Karena itu, diskusi penggunaan AI pada industri konten hari ini adalah pada soal hak cipta.
Industri konten sudah beradaptasi denga memberikan lisensi Creative Common pada AI yang belajar dari gambar atau data yang tersedia di dunia maya. Kedua, industri konten sudah melepas haknya Ketika AI secara otonom mampu membuat suara, gambar bahkan video.
Anda tidak akan digugat pasal hak cipta Ketika AI mampu melakukan pekerjaan sendiri atas perintah kita.
AI juga akan memainkan peran kelak pada perubahan format film, programatiknya akan mengubah cara manusia mengonsumsi konten.
Dalam lima tahun tak hanya AI, model distribusi film dalam blockchain OTT akan memadukan format, distribusi dan uang digital (crypto) sebagai model bisnis baru industri film. Dan ini sudah dimulai di beberapa negara Eropa.
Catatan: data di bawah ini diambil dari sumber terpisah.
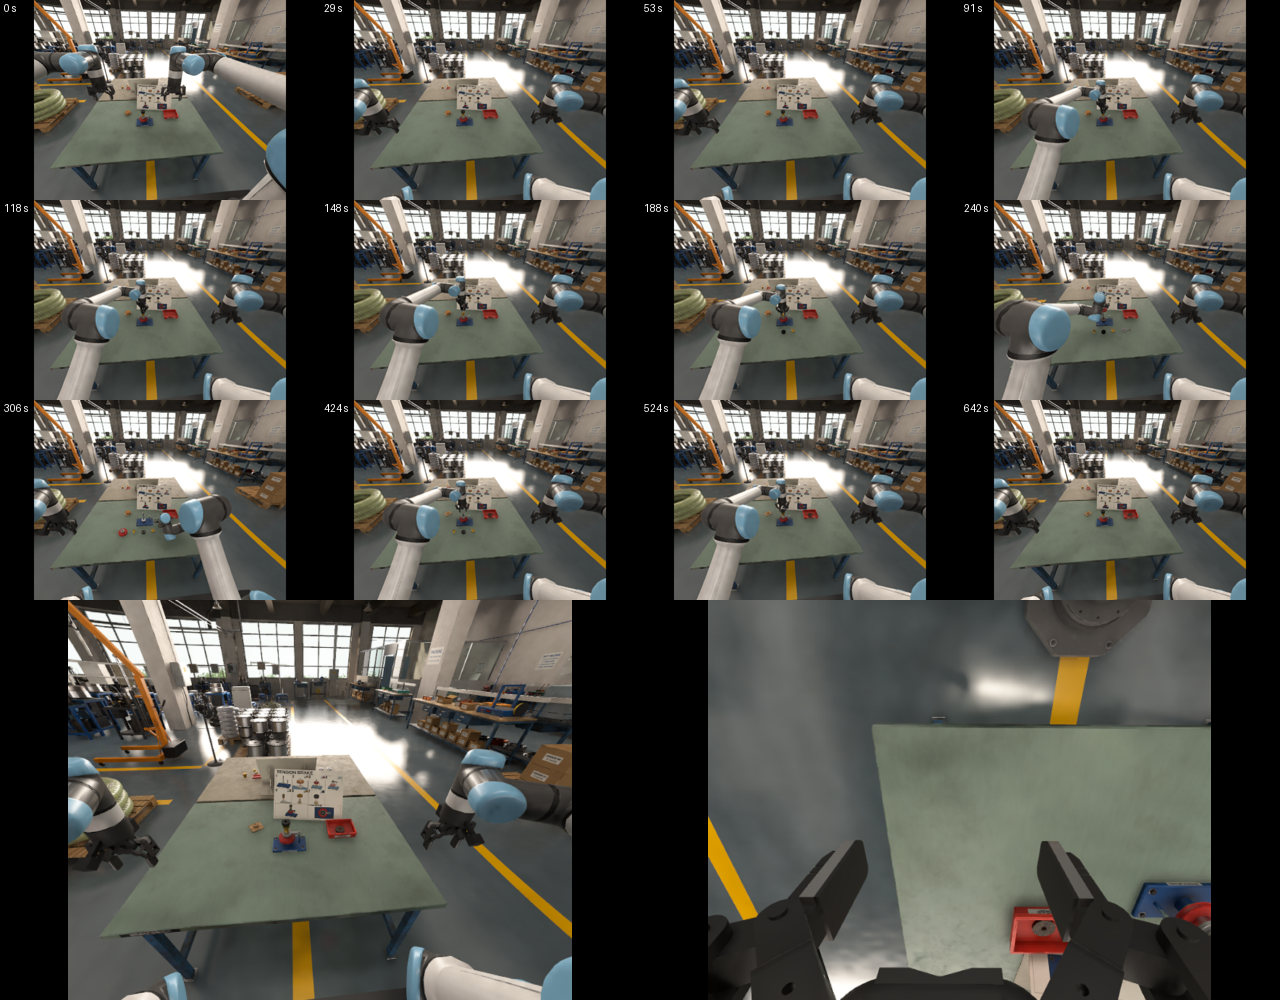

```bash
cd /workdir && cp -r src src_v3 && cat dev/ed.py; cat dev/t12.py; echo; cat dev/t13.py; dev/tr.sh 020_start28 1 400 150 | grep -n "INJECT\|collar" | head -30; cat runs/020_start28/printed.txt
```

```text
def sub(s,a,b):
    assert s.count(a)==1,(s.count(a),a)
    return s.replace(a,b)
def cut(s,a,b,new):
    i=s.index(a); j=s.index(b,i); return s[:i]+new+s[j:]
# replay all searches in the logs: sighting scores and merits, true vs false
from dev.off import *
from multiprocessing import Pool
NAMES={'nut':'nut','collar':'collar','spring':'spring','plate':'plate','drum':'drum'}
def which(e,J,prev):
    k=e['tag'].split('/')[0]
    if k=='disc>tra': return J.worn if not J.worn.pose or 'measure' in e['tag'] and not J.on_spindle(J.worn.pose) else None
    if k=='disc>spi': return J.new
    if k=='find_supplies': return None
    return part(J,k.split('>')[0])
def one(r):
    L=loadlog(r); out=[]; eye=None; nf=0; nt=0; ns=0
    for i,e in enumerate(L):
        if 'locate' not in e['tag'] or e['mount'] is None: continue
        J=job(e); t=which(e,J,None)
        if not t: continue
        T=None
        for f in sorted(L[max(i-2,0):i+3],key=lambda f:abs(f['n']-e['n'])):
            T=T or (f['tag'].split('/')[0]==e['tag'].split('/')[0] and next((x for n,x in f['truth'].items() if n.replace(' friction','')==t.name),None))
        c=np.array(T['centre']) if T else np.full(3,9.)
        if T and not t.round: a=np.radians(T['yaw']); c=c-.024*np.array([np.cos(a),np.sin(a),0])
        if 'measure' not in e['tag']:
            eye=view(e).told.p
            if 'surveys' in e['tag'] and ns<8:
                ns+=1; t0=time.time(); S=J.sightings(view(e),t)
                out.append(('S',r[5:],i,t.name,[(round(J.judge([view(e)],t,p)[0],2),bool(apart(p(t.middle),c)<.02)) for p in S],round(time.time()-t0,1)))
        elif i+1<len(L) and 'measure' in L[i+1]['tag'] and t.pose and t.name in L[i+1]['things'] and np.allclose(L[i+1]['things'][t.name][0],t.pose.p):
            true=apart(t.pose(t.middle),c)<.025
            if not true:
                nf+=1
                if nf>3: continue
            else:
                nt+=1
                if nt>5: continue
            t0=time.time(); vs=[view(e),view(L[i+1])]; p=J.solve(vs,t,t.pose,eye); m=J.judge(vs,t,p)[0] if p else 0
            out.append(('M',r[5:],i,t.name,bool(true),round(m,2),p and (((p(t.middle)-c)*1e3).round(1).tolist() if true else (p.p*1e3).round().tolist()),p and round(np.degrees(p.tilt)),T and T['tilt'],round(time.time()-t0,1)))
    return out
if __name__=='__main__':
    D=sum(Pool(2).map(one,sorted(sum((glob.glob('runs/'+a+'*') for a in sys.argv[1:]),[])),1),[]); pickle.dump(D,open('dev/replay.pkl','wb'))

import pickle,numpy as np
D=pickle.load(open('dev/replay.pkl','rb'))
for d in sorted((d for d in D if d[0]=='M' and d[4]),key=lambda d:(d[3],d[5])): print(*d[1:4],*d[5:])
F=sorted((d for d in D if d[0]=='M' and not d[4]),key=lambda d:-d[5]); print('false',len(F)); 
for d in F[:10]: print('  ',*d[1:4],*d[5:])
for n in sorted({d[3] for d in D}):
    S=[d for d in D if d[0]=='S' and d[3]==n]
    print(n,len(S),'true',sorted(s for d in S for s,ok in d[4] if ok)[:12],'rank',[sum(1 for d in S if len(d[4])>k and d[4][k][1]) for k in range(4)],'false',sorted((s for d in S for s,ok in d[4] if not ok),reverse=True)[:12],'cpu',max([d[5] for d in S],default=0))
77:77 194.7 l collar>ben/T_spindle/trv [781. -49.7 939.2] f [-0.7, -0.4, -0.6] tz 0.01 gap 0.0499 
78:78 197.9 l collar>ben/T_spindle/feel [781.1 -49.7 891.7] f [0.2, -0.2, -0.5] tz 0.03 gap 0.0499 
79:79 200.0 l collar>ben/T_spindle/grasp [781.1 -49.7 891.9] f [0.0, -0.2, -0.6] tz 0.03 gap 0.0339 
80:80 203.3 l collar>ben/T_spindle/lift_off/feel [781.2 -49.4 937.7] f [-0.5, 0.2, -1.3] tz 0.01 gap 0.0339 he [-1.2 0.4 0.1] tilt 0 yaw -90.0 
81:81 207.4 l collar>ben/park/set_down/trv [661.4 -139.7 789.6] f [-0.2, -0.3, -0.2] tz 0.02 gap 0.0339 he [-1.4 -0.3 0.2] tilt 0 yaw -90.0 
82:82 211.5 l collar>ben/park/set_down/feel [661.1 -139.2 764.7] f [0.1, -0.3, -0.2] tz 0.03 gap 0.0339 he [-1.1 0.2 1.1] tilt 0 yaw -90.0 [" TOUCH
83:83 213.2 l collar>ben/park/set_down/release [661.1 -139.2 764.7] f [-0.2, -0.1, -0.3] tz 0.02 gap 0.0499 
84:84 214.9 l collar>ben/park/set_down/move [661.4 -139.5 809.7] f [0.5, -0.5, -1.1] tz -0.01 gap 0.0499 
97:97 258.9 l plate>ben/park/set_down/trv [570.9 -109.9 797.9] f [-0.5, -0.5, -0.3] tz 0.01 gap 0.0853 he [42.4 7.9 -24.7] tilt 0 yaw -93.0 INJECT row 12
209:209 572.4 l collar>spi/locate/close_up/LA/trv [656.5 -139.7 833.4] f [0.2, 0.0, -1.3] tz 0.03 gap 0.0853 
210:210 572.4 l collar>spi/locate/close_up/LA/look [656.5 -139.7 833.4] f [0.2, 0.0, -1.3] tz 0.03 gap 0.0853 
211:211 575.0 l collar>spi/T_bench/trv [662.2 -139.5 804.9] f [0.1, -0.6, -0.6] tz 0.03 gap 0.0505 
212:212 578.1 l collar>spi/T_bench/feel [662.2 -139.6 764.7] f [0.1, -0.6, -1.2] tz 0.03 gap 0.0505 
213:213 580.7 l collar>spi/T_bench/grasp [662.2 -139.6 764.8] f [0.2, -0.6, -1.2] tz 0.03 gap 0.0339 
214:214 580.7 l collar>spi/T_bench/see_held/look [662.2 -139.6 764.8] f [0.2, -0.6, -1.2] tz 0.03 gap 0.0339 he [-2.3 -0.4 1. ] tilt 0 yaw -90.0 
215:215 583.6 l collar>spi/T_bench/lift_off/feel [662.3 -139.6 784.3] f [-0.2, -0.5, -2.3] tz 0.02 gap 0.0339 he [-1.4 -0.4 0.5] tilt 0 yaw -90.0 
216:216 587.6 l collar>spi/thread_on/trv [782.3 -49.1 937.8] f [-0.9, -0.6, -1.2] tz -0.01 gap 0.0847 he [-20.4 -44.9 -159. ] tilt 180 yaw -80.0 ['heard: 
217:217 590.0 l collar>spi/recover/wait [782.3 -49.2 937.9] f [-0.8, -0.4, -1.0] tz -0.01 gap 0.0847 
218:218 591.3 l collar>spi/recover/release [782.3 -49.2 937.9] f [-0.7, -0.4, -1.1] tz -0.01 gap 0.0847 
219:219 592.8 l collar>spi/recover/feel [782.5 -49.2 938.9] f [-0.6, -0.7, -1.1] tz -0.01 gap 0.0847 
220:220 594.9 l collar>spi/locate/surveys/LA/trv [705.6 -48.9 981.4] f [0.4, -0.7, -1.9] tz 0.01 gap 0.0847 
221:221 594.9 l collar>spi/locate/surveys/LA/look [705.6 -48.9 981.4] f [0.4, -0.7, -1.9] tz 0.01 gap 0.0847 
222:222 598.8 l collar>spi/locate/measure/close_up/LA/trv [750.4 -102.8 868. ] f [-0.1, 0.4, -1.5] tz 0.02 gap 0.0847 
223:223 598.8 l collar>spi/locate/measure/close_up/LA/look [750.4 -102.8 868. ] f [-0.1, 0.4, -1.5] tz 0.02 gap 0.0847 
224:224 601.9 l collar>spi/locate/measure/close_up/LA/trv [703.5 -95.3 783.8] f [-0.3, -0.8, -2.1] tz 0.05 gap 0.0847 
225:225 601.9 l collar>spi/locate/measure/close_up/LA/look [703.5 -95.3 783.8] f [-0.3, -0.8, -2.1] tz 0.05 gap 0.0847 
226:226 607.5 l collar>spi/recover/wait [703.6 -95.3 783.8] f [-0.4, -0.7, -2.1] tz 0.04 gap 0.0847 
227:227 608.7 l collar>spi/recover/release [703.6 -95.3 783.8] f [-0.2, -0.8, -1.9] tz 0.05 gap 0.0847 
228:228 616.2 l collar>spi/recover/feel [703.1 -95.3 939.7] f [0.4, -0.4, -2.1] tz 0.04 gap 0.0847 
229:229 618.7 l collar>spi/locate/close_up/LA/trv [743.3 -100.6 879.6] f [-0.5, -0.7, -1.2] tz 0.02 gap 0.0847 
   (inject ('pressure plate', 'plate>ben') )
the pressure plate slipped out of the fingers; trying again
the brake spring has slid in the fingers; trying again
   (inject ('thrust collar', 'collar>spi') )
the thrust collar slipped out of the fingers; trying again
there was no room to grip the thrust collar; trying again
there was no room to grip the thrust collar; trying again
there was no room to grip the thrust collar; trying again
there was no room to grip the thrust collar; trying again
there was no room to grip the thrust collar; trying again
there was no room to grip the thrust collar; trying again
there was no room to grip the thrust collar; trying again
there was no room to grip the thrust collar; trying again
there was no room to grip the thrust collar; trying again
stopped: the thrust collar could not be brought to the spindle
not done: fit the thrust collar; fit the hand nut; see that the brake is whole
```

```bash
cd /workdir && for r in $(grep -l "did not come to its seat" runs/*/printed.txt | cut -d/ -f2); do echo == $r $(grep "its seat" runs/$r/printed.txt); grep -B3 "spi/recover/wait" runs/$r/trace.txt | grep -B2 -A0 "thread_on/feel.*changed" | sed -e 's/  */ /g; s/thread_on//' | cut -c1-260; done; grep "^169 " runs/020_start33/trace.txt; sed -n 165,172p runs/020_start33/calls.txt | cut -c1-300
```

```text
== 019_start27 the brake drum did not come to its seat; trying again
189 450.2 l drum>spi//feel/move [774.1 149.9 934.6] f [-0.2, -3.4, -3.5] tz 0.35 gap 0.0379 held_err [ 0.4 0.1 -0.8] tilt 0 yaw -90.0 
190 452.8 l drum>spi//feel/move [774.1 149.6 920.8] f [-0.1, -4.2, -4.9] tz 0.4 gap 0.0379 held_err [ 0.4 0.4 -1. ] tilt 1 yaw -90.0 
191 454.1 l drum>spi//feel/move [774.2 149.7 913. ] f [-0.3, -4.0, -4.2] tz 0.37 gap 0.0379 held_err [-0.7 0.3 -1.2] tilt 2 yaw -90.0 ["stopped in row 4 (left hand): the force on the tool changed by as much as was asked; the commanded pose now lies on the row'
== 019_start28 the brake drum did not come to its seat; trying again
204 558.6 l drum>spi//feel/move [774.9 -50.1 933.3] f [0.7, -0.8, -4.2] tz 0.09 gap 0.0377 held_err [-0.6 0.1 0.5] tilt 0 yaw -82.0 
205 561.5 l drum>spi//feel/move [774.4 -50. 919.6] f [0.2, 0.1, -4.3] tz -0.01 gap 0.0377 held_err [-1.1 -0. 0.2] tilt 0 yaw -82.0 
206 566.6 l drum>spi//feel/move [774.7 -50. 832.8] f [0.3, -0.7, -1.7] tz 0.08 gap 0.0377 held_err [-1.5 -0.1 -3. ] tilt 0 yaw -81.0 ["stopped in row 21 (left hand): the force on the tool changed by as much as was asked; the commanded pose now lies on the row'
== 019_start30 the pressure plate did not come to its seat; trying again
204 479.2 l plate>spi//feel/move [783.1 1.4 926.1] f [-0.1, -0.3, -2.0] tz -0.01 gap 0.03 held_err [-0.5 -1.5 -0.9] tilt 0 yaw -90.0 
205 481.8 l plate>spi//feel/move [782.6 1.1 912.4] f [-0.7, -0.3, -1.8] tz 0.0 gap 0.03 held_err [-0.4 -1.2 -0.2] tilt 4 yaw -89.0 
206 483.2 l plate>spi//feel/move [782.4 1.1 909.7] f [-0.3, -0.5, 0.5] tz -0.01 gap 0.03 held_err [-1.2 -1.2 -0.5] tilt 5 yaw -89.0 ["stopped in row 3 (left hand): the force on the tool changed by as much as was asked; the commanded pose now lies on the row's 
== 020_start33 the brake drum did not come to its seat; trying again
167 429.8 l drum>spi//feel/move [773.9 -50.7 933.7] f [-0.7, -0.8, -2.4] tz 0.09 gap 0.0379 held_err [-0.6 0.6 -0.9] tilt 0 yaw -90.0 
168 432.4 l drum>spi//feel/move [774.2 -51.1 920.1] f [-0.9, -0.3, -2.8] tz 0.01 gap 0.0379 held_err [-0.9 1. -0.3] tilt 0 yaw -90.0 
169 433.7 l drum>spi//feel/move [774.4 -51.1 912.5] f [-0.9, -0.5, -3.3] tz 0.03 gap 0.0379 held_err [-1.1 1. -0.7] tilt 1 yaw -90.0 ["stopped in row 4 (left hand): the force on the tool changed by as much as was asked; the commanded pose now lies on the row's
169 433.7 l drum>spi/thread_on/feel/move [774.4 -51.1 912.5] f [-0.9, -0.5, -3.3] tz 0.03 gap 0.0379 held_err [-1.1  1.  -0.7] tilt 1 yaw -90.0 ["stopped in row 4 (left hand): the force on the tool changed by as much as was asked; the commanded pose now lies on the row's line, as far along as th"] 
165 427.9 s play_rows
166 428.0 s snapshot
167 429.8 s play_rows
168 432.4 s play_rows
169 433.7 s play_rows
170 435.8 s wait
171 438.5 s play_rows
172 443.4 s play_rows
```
AI adalah keniscayaan, dia tidak akan menunggu kita, perkembangannya ke depan akan eksponensial kalau tidak mau menggunakan kata “menakutkan”.
Para awak film yang berada di industri kreatif ini saya sarankan segera beradaptasi dan menguasai ilmu dan pemahaman mengenai AI.
Dan benar apa yang dikatakan oleh Co CEO Netflix, Ted Sarandos, AI tidak akan menggantikan pekerjaan anda, tapi orang dengan kemampuan AI mungkin akan mengambil alih pekerjaan anda. Jangan panik. Beradaptasilah.